Report Card on Countries Readiness (Innovative Finance to Scale)

Report Card on Countries Readiness (Innovative Finance to Scale)

Innovative finance readiness reflects a country’s capacity to (1) plan for, (2) access, and (3) deliver innovative finance solutions to scale, as well as (4) monitor and report on impact. Over the past 12 years, ThBC.lab has been promoting the need for Low and Middle Income Countries (LMICs) to work on the fundamentals that will make innovative finance increase the flows of financial and nonfinancial capitals for development goals. We have identified three important pillars that will be used as a guide to develop a set of indicators.

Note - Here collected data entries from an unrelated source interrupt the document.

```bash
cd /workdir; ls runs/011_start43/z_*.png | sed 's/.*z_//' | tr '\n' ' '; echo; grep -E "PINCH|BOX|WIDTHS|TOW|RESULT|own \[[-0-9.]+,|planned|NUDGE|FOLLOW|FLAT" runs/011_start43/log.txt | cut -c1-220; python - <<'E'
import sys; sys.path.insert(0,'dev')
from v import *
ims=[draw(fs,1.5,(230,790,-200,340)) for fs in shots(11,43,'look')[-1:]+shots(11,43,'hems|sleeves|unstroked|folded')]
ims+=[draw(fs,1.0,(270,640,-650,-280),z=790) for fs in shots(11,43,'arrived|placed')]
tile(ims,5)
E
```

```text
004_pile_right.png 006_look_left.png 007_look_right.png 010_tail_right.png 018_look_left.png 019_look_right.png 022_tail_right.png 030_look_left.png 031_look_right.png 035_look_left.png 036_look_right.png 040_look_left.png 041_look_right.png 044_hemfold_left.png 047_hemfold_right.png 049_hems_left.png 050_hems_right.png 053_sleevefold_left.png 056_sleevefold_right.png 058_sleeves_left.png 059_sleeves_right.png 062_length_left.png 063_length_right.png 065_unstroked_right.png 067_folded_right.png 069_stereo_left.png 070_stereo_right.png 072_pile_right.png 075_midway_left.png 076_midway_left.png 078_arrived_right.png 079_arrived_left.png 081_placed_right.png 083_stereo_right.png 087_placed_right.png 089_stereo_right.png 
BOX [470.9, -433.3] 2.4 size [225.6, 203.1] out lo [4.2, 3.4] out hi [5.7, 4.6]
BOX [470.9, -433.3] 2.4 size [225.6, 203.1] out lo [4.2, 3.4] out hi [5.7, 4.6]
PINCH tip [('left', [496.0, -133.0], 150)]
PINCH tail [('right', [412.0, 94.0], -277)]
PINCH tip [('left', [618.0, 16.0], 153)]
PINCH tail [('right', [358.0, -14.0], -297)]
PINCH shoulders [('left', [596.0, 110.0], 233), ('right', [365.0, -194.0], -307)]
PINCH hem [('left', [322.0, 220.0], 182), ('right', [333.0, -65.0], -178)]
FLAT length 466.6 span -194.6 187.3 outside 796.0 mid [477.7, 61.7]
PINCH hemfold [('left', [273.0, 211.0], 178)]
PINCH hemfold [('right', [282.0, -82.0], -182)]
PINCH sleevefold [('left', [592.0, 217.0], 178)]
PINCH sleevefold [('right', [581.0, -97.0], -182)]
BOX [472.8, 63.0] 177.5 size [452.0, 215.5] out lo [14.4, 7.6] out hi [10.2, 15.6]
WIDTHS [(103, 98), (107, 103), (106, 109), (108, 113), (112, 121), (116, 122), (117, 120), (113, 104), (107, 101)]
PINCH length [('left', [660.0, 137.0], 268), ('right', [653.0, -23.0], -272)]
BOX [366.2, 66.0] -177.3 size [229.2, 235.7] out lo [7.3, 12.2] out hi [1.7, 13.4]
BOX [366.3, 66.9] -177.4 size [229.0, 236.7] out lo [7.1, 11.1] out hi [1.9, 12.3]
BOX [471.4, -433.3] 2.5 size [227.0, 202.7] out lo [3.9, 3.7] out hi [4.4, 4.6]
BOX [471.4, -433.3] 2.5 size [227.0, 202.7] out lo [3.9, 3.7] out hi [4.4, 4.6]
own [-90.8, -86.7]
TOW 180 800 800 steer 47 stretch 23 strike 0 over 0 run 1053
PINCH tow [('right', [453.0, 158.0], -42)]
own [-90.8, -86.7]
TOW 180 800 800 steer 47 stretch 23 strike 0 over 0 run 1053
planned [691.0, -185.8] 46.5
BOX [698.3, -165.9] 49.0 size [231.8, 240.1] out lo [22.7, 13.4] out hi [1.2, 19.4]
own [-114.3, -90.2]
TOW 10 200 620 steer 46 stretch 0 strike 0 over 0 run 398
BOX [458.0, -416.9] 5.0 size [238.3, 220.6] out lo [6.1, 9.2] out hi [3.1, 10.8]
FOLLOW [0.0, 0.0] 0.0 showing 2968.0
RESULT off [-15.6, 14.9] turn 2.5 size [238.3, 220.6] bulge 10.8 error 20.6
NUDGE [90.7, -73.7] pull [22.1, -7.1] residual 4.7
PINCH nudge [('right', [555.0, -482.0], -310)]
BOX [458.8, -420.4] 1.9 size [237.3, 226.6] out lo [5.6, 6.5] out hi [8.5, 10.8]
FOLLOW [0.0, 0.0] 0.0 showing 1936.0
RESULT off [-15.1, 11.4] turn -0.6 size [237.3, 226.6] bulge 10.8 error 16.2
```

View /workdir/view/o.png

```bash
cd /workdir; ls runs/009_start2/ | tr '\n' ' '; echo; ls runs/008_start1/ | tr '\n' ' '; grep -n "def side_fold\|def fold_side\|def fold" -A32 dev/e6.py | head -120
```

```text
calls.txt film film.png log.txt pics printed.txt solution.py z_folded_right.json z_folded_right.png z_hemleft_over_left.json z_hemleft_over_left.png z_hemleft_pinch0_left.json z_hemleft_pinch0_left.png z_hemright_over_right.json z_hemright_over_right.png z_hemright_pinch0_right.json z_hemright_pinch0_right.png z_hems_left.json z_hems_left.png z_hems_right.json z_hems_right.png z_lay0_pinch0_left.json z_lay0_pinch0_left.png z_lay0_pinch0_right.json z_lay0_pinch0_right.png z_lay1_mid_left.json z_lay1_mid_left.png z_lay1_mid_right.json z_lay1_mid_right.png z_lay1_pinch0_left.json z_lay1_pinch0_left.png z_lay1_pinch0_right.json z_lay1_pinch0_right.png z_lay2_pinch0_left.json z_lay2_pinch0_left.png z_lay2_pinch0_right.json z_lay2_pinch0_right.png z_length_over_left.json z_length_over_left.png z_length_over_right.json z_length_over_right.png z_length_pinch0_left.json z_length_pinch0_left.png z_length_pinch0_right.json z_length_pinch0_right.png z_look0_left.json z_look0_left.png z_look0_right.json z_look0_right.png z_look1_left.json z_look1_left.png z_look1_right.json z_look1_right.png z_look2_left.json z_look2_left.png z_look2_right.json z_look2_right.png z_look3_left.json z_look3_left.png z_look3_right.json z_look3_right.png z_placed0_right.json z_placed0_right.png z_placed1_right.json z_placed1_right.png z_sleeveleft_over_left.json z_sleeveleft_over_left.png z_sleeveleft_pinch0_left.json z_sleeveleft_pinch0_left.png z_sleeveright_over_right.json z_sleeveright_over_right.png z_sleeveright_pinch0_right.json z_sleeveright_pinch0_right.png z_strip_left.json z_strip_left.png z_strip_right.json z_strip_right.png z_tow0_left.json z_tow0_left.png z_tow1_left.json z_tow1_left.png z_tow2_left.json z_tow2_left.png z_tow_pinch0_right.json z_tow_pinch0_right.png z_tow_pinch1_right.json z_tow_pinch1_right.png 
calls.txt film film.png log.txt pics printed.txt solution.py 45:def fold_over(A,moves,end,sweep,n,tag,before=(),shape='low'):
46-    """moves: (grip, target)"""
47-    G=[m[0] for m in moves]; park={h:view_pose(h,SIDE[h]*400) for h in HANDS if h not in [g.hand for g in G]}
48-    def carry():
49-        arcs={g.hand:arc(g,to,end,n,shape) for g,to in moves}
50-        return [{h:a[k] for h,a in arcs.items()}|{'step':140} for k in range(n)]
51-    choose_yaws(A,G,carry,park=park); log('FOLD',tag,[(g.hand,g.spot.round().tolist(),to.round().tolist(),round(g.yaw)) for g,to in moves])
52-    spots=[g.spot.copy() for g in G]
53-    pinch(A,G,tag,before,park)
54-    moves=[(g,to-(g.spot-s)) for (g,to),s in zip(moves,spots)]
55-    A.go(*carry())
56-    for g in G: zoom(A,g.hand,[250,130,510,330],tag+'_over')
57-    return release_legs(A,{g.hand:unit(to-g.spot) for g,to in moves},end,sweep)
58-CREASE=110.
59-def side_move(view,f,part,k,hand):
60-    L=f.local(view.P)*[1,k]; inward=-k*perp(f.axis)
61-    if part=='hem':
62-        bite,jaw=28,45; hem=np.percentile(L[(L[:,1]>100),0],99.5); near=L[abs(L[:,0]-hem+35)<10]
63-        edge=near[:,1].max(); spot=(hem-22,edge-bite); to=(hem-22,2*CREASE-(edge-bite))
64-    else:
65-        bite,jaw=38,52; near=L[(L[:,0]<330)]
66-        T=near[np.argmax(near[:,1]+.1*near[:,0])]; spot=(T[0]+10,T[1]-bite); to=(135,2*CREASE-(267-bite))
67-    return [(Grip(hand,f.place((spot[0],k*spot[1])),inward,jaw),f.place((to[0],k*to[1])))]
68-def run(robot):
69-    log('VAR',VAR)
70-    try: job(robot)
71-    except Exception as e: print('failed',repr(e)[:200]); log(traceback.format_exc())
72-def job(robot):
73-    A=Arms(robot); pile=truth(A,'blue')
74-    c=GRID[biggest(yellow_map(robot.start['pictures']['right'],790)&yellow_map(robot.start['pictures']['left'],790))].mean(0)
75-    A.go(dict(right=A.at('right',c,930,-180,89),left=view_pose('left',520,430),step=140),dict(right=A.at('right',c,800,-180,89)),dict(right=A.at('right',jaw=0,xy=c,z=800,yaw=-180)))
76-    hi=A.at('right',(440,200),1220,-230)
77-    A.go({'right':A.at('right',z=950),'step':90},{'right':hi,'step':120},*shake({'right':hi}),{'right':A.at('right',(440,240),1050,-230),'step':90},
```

It is widely recognized that direct access to the private funds will require a level of capacity by governments and other actors involved, in order to prepare national mechanisms to access, allocate, disburse, and report on innovative finance. These mechanisms must be compatible not only with the various requirements that are specific to the type of capital considered, but also with the country’s planning, budgeting, programming and monitoring procedures and systems. In addition, countries’ institutional mechanisms related to the private and blended funds will need to be compatible with their existing and future planning and budgeting systems, and be fully integrated with the countries’ national plans, policies, and sustainable development priorities.

The underlying benefit of going through a readiness process is entering a virtuous cycle of iterative learning, whereby investments are aimed to meet specific sector targets and development goals, and such goals are being shifted to ensure that these investments are not only long-term, but scalable. With the alarm on financing for development being rung, it is up to decision-makers to embrace a new vision on economic and development gains which go hand-in-hand with collective and collaborative action to finance needs and opportunities.

TheBC.lab understands innovative finance as a set of financial solutions and mechanisms that create scalable and effective ways of channelling both private money from the global financial markets and public resources towards solving pressing global problems. This concept incorporates two distinct facets: first, innovative financing is a complementary source of capital to development aid and public financial resources; and second, innovative financing is a way of making development more effective and efficient by linking financing to results, redistributing risk, improving the availability of working capital, and leveraging technology. Innovative finance is not a homogenous mass of initiatives, mechanisms or solutions, but it can be categorized on the basis of key technical attributes and goals.

In other words, developing countries will need to “get ready” to implement innovative finance to scale.